The participants were divided into several groups and given two tasks. The first task was to define remediation. They were also asked to differentiate between remediation and normal classes as well as come up with a pedagogical method in teaching remedial classes. In addition, participants were told to list ways of identifying children in need of remediation. Lastly, they were told to come up with a method of grouping children in remedial classes, and to prepare a lesson plan for a remedial class. 

It was clear from the presentations that most of the teachers had an understanding of remedial classes. However, Mr. Jobe advised the participants to make a distinction between remedial classes and the “study classes” they hold in their schools. He said every teacher should help underperforming children in their classes. However, the remedial classes were for children who have not made it through in the NAT exams.

He also advised the participants to avoid using vague words or sentences. These among others include the word “needy” which may be correct grammatically, but could be interpreted differently. He added that there are academically needy children, “but if I come to your school and ask you to give me a list of needy students, the first thing that comes to your mind is students who are financially underprivileged.”

He also advised the participants to distinguish between slow learners and fast learners, noting that being slow does not meant that one will fail at the end of the day. Being a fast learner does not also meant that one will pass at the end of the day.

He observed that there are children who are slow but sure, observing that at the end of the day, such students will pass their exams. He also noted that some students are fast, but they end up failing.

He further explained that average performance may also differ from one part of the country to the other. He added that an average child in Serrekunda Lower Basic School may not be an average child in Basse. And a below average student in Soma may not be below average in Banjul. He said that the best term to use in this regard is underperforming children because it denotes a universal meaning.

He also told the participants that it may not be correct to assert that remedial classes need more preparation than the normal classes. He revealed that the only difference between the two is that remedial classes need more preparation and resources, adding that the remedial class is a repetition of a class that was taught but not understood.

He noted that it is for this reason that a remedial teacher needs more resources and a new method, saying further that there is equal need to prepare well for your normal classes. He called on teachers to be innovative, adding that one could prepare a lesson plan for a class and change it if students do not understand what is being taught.

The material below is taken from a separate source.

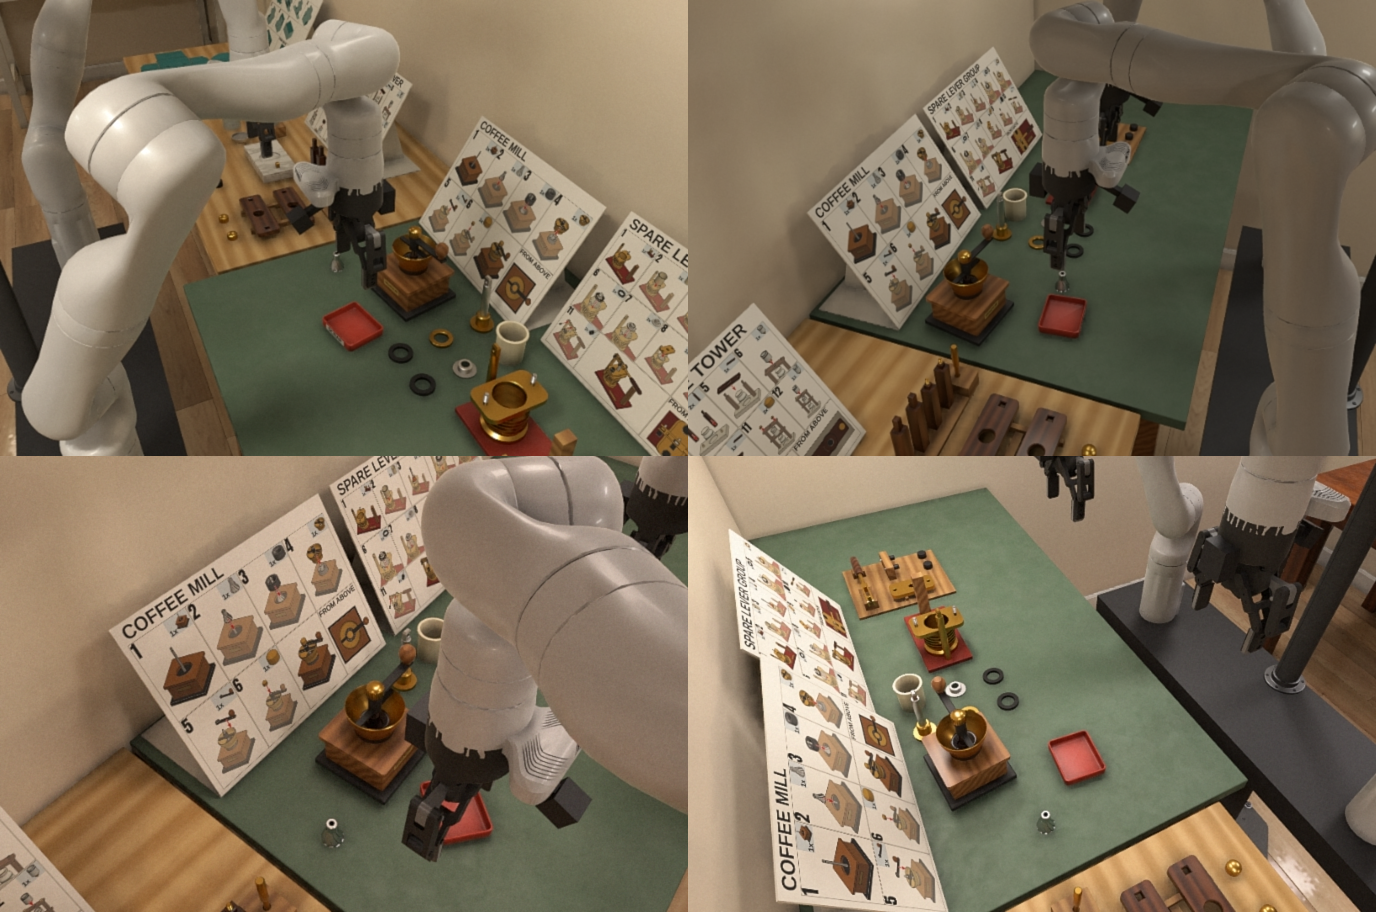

Most of the participants agreed that the best teaching method in remedial classes is the child centered method. To this Mr. Jobe agreed but noted that it could be any teaching method as far as it enhances the understanding of the children. “It could be experimentation, child centered, practical lesson/demonstrations, experimentation, teacher centered or any other teaching method. What is important is the understanding of the children,” he said.

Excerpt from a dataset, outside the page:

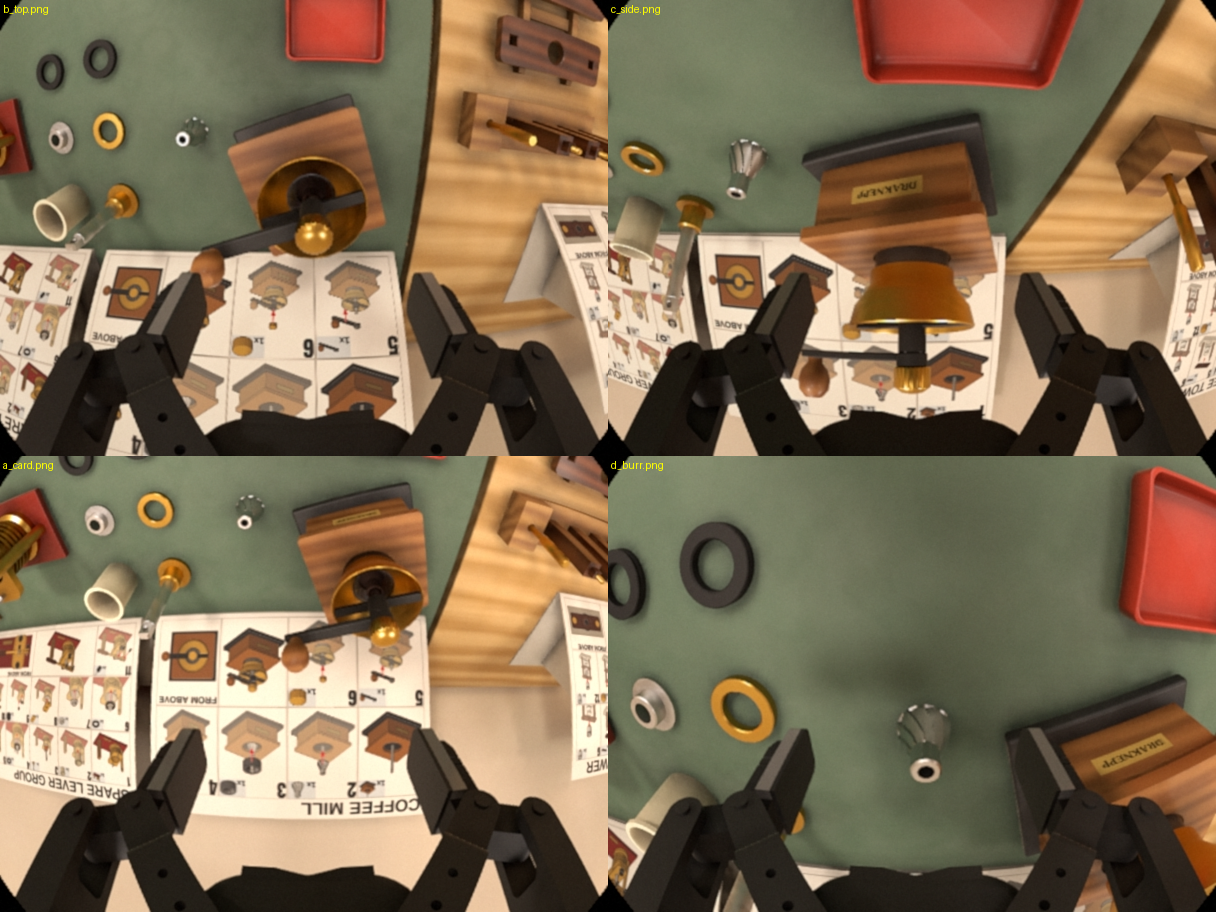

He also advised that children in need of remediation be grouped according to their abilities. “If my problem is diarrhoea and someone else has malaria and you give us both malaria drugs then you will kill the person who has diarrhoea,” he noted.


Important issues were raised during the question and answer session. The most important among them were the social and environmental factors affecting the learning of students. Mr. Jobe in this regard said it is the duty of the teacher to be a parent, a brother, a sister and a referee in the class. “It is your duty as a teacher to know the problems affecting your students,” he said.

The session also dwelt on the difficulty of getting the NAT results on time. Some of the Head Teachers bemoaned the fact that their results are normally given to them so late in the academic year that they had already promoted their children. “I know the NAT exams are far from perfect. However, last year, MoBSE hired a consultant for the West African Examinations Council (WAEC), to help them improve on the test items,” he said.